Esta propaganda, fácilmente desmontable a poco que reparemos en los millones de muertos causados por EEUU en los últimos ochenta años, en las sagas hereditarias que esquilman sádicamente el país o en su sistema educativo estamental, se refuerza con la tesis propagandística fuerte de la democracia moderna, tanto en su versión americana como en la jacobina; esto es, que hay que asumir que unas culturas (por supuesto, las democráticas o anglosionistas) o incluso subculturas (por ejemplo los geeks neoténicos y neurodivergentes de Silicon Valley) son superiores a “otras [que] han resultado mediocres y, lo que es peor, regresivas y nocivas” (punto XXI) y que, por lo tanto, deben ser reemplazadas y borradas de la faz de la tierra. Sin embargo, Karp y Zamiska, habiendo olvidado que la soberbia es el gran defecto del ser humano no parecen percatarse de que el verdadero talón de Aquiles de la democracia moderna y del proyecto palantiriano reside precisamente en esta confianza ciega en la propaganda, comprensible solo desde coordenadas protestantes que al negar el libre albedrío y afirmar la predestinación creen, contra toda lógica, que unas élites elegidas pueden engañar de manera perfecta a una población aborregada y carente de discernimiento. El mundo de la democracia moderna es, de hecho, inseparable de los trampantojos propagandísticos diseñados por los Bernays, Hearst, Lippmann, Gates o Thiel de turno que acaban por engañar a sus inventores haciéndoles creer que su efecto es inexorable. Sin embargo, como ya mostró nuestro Segismundo en La vida es sueño de Calderón, la libertad humana no solo existe, sino que negarla lleva a sus carceleros, en el mejor de los casos al desengaño y a la redención, y en el peor y más probable a la auto-destrucción.

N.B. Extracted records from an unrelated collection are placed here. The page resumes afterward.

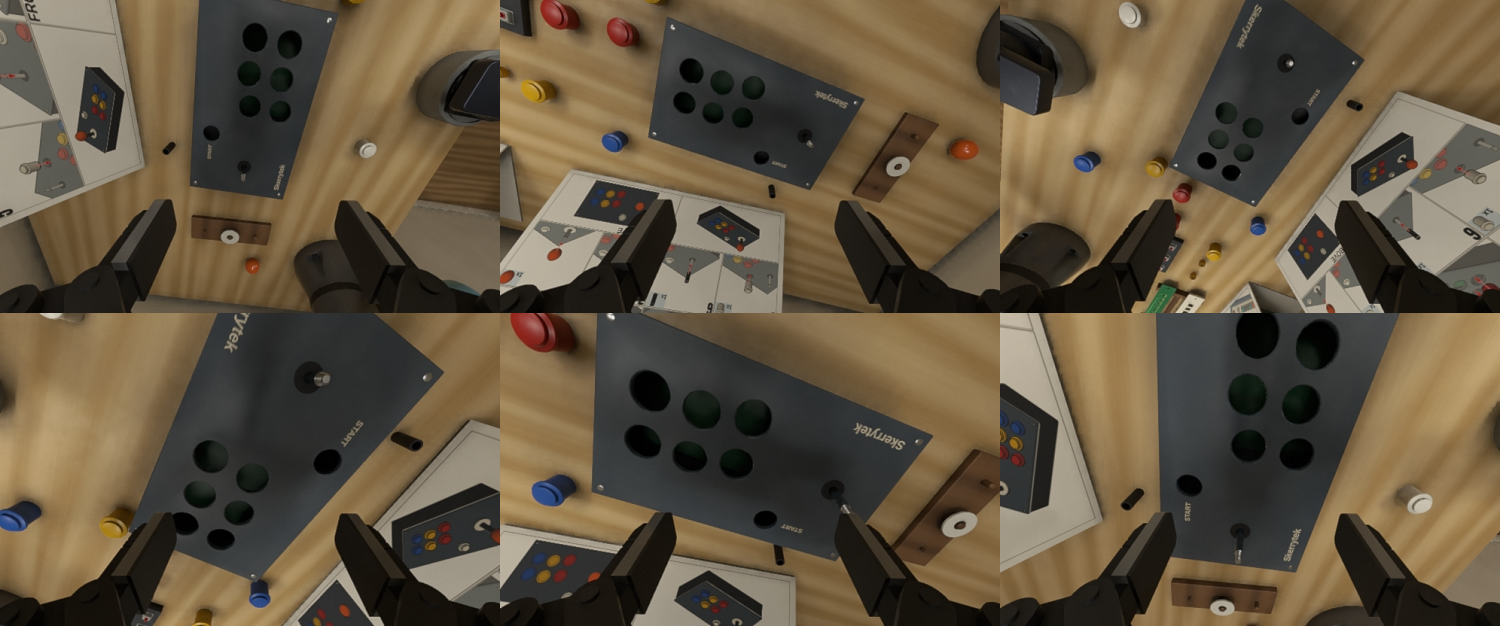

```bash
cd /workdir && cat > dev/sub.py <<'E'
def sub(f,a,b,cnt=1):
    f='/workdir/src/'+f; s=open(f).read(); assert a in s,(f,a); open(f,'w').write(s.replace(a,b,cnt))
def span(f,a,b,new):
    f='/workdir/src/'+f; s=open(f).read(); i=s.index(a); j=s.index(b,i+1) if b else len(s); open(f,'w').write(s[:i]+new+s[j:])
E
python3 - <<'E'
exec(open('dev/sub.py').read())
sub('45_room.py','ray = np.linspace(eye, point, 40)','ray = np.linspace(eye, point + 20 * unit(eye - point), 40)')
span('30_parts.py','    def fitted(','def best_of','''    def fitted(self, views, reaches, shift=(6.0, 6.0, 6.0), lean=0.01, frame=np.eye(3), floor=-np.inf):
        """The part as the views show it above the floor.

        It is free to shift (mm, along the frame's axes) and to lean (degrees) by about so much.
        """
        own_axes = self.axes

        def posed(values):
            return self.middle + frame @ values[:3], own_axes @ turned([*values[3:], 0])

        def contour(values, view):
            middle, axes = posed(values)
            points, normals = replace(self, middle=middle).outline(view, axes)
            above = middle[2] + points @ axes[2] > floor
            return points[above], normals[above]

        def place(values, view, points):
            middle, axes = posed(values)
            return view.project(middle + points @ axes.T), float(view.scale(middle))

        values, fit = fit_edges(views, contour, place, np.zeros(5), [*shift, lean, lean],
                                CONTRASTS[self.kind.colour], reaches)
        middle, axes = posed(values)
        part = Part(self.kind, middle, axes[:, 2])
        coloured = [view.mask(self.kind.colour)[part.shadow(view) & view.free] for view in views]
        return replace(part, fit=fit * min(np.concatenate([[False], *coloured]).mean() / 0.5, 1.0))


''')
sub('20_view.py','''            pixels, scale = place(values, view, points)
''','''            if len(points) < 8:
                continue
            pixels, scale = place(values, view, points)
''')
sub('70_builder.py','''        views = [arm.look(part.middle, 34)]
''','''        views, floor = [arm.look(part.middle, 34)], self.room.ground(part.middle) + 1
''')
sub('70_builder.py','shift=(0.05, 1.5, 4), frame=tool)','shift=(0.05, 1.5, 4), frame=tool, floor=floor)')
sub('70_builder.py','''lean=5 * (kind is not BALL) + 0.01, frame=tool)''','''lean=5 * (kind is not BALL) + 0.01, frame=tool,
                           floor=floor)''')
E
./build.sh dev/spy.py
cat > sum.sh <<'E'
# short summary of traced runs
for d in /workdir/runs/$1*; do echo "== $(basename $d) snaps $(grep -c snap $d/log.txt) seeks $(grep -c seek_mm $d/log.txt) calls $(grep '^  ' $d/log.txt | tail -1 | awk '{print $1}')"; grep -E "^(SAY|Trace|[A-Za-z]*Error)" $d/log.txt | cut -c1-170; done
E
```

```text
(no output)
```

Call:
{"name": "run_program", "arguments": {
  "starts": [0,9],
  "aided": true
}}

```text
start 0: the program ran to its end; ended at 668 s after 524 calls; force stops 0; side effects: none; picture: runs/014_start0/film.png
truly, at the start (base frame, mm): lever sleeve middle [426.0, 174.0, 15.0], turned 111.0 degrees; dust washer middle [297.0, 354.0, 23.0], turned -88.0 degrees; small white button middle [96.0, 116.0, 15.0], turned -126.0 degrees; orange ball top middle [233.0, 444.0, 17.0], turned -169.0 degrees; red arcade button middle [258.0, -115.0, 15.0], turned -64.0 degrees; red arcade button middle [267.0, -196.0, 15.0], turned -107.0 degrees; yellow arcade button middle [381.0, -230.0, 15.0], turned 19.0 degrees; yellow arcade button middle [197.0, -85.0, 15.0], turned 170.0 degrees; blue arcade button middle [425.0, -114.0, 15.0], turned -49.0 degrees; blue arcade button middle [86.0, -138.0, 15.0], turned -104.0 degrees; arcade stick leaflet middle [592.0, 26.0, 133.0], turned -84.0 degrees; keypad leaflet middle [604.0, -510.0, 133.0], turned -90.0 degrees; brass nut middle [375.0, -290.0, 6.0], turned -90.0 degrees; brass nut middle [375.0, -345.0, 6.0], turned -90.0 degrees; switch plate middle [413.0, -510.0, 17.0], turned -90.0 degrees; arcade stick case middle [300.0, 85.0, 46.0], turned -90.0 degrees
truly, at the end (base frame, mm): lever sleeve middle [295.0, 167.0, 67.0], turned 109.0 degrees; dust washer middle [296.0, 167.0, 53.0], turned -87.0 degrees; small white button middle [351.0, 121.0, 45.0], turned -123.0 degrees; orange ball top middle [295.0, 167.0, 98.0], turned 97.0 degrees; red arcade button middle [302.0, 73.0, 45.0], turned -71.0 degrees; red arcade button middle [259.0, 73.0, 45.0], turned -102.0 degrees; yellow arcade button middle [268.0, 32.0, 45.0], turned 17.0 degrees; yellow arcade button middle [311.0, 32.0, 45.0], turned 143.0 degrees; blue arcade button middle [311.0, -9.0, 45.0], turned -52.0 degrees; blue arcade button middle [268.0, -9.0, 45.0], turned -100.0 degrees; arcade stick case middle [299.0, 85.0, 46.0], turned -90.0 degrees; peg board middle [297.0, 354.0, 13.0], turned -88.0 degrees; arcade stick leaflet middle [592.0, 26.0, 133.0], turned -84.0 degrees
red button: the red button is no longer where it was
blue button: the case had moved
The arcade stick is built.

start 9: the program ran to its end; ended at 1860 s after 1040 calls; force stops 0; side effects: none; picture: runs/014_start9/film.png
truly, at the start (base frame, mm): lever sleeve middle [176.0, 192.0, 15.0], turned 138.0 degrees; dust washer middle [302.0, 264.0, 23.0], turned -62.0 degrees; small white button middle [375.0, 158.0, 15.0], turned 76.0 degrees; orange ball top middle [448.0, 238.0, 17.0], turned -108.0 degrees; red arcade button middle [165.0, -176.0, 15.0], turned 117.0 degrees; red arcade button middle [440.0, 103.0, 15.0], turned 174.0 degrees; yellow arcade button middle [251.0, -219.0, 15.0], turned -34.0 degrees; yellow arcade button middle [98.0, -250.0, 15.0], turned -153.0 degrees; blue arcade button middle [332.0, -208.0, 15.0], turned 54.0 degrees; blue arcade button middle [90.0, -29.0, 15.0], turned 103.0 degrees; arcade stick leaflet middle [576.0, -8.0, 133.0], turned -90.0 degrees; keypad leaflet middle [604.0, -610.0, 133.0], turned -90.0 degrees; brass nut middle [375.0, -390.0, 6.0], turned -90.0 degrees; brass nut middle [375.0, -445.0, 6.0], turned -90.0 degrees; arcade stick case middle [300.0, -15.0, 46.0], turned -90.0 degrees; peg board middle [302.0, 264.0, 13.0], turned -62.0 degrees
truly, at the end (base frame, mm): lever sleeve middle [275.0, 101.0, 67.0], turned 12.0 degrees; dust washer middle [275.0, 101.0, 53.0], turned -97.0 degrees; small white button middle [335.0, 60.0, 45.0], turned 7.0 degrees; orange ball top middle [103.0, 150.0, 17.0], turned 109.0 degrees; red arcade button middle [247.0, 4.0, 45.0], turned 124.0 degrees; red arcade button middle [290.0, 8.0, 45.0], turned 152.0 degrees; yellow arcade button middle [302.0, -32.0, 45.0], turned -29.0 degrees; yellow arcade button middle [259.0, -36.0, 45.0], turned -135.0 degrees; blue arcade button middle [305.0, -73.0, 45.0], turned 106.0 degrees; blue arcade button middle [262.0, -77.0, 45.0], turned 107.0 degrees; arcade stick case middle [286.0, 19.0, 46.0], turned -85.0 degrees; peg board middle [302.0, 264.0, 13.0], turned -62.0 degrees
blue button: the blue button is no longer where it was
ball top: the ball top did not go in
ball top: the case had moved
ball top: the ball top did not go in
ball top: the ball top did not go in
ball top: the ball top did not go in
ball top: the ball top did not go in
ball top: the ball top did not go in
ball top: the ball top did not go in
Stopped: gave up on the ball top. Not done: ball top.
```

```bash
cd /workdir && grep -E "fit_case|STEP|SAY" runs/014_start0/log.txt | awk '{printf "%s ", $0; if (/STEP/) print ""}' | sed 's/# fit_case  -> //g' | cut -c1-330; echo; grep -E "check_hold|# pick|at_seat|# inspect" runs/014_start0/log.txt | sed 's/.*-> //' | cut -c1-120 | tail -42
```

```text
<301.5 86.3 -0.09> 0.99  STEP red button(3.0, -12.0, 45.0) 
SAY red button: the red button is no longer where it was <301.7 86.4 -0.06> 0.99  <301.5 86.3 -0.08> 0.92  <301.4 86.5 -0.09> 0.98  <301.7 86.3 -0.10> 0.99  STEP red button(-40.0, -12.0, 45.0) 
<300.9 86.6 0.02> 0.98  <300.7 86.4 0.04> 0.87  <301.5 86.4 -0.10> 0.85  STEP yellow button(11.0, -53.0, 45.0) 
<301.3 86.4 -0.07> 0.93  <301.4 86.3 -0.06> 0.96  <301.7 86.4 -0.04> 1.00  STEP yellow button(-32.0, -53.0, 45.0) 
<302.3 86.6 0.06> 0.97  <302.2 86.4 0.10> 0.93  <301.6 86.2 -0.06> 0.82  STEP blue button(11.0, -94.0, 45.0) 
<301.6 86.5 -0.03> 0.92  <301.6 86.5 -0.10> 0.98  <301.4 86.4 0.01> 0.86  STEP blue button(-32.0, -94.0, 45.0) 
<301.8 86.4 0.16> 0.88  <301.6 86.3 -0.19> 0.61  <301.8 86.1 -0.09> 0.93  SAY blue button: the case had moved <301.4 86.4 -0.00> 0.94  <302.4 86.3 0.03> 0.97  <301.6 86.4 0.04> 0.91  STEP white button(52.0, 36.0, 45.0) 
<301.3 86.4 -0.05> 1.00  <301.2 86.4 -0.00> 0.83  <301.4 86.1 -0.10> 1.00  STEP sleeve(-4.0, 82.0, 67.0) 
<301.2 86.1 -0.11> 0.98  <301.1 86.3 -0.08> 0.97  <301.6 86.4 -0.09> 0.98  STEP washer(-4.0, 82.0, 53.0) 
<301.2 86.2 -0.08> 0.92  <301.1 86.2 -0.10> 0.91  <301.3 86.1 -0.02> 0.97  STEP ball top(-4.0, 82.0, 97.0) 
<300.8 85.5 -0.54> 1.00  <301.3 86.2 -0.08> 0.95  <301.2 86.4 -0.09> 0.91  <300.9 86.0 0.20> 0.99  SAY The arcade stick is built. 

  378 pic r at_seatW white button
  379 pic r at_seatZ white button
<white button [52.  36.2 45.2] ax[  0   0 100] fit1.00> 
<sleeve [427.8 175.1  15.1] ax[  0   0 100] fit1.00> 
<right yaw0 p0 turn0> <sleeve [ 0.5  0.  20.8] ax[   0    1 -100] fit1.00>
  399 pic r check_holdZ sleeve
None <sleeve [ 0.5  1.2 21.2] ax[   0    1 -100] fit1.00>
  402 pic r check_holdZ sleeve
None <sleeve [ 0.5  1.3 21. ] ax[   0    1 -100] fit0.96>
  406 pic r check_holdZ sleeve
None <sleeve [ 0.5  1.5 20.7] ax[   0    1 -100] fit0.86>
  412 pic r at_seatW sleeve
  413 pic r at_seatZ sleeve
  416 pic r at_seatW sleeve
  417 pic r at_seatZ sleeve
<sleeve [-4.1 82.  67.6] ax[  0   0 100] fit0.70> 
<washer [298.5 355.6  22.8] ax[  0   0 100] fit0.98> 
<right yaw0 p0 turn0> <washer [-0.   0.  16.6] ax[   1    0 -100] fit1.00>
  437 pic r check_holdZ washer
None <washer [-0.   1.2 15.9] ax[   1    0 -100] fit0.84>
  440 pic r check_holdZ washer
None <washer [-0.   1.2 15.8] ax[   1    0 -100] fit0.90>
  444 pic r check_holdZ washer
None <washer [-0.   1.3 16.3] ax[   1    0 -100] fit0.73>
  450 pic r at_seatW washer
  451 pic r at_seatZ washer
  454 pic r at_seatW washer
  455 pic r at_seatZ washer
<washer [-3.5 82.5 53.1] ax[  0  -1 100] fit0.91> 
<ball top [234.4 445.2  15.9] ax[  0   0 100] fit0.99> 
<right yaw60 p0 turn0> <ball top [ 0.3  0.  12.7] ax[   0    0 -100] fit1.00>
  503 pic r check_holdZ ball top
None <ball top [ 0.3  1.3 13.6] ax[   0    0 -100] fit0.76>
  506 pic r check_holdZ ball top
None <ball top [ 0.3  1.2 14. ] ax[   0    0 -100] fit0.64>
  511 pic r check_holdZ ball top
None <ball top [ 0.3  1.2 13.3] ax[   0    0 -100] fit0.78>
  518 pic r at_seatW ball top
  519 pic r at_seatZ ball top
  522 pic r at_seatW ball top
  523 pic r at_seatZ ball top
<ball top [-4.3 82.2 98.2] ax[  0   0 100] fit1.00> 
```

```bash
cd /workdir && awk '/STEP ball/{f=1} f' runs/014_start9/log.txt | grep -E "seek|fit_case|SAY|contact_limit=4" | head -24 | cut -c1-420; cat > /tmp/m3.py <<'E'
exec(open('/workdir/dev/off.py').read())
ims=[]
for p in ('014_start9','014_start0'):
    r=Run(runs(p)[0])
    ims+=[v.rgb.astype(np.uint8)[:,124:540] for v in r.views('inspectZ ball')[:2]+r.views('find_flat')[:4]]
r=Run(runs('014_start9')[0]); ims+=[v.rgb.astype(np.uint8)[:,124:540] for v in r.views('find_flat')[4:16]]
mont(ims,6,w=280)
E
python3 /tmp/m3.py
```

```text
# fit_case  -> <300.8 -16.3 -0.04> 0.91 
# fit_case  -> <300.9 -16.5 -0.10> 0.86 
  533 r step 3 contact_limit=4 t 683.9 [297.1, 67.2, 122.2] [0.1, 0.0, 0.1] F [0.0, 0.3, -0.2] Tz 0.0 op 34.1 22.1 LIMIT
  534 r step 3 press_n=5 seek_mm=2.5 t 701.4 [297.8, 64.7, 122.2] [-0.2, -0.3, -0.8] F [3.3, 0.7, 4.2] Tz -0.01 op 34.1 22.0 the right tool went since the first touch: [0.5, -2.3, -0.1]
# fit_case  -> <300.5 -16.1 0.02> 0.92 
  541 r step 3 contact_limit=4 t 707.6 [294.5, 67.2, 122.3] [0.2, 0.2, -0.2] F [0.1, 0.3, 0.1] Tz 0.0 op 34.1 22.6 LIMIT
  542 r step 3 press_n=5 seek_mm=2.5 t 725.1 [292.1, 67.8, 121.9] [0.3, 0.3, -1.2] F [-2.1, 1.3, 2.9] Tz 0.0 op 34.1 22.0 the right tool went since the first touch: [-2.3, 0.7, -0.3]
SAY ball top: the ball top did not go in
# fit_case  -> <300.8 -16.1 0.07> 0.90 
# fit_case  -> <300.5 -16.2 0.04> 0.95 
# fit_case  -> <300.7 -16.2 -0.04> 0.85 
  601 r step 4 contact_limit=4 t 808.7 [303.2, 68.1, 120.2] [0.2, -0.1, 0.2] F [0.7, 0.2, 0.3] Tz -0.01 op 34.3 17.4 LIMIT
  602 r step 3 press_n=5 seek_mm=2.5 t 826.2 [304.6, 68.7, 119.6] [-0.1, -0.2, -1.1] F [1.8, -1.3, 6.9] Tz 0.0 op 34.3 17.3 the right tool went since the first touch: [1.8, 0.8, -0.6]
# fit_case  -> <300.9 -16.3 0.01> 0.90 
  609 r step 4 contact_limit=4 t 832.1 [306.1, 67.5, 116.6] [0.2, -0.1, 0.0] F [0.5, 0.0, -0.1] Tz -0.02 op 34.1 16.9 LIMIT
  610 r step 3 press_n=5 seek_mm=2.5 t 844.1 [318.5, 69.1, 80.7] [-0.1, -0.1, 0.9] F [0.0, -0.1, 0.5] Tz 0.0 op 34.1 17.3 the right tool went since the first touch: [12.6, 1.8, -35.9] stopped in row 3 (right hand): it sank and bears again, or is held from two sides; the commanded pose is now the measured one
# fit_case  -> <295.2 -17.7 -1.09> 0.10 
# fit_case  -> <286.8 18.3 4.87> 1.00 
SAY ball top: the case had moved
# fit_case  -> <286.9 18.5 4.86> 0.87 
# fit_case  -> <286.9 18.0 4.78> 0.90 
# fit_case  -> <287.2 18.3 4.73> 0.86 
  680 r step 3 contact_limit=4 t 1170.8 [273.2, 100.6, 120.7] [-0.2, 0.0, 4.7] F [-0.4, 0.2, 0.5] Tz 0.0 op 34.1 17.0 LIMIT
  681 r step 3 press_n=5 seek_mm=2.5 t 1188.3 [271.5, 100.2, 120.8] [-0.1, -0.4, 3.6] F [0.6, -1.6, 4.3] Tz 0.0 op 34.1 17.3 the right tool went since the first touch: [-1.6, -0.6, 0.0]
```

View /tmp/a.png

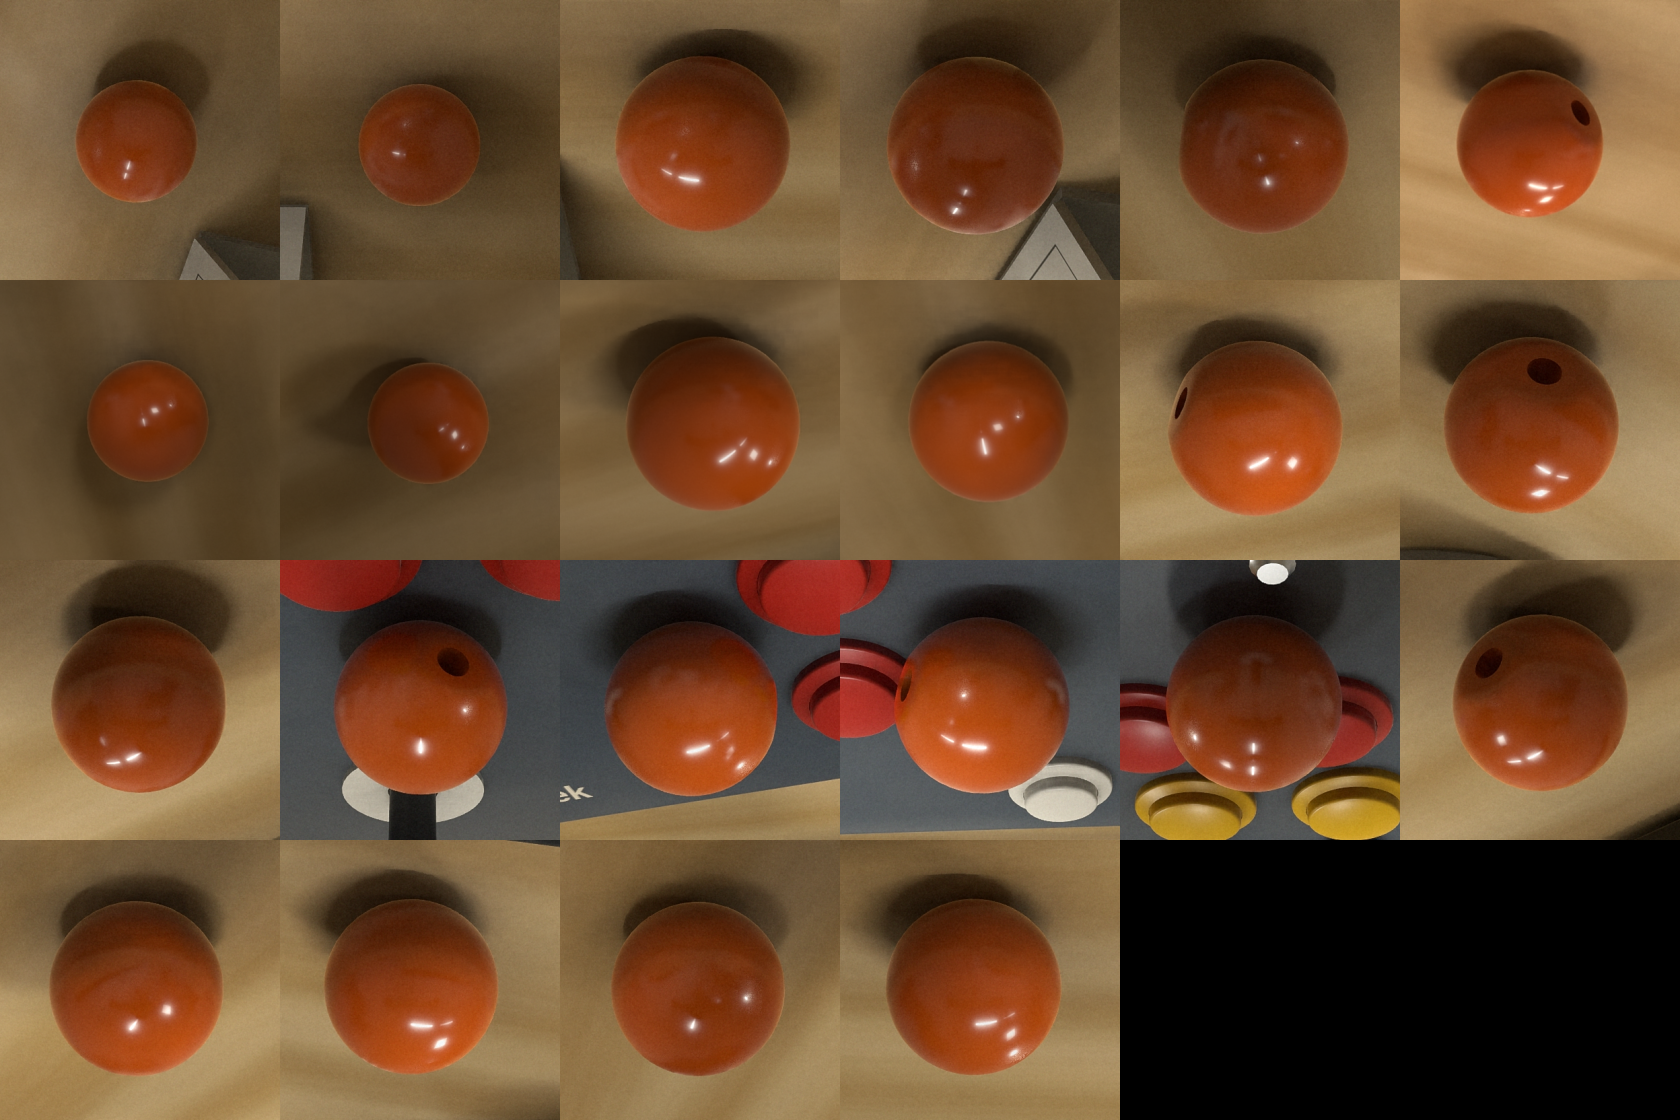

Haciendo bueno el lema que afirma que la historia se repite dos veces, primero como tragedia y luego como farsa, los autores del manifiesto Palantir no parecen darse cuenta, además, de que China no es solo el verdugo que desvela la naturaleza totalitaria de las democracias modernas, sino que ha sido la milenaria civilización que primero ha dado testimonio martiriológico de las trampas asesinas de la democracia moderna como víctima de las Guerras del Opio (1839-1860) que supusieron el arranque oficial del llamado mundo libre a nivel global. Fruto de esta intervención que tenía como objeto reducir a la fuerza el déficit comercial en nombre del “libre comercio”, el Imperio británico ocupó a cañonazos los puertos chinos e indujo a la población a consumir el opio esquilmado de la India, haciendo que China pasase de ser uno de los países más prósperos del mundo a caer en la miseria más absoluta. Tras este largo periodo, conocido como el Siglo de la humillación, y una vez recompuesta mediante un traumático ajuste a la modernidad, es ahora también precisamente China quien está poniendo en evidencia de manera serena pero implacable el carácter totalitario e hipócrita de las sociedades democráticas, que dicen defender el comercio, la paz y los derechos a base de aranceles, guerras de exterminio o mediante un férreo control poblacional que antepone los intereses de los monopolios empresariales al interés de toda la ciudadania.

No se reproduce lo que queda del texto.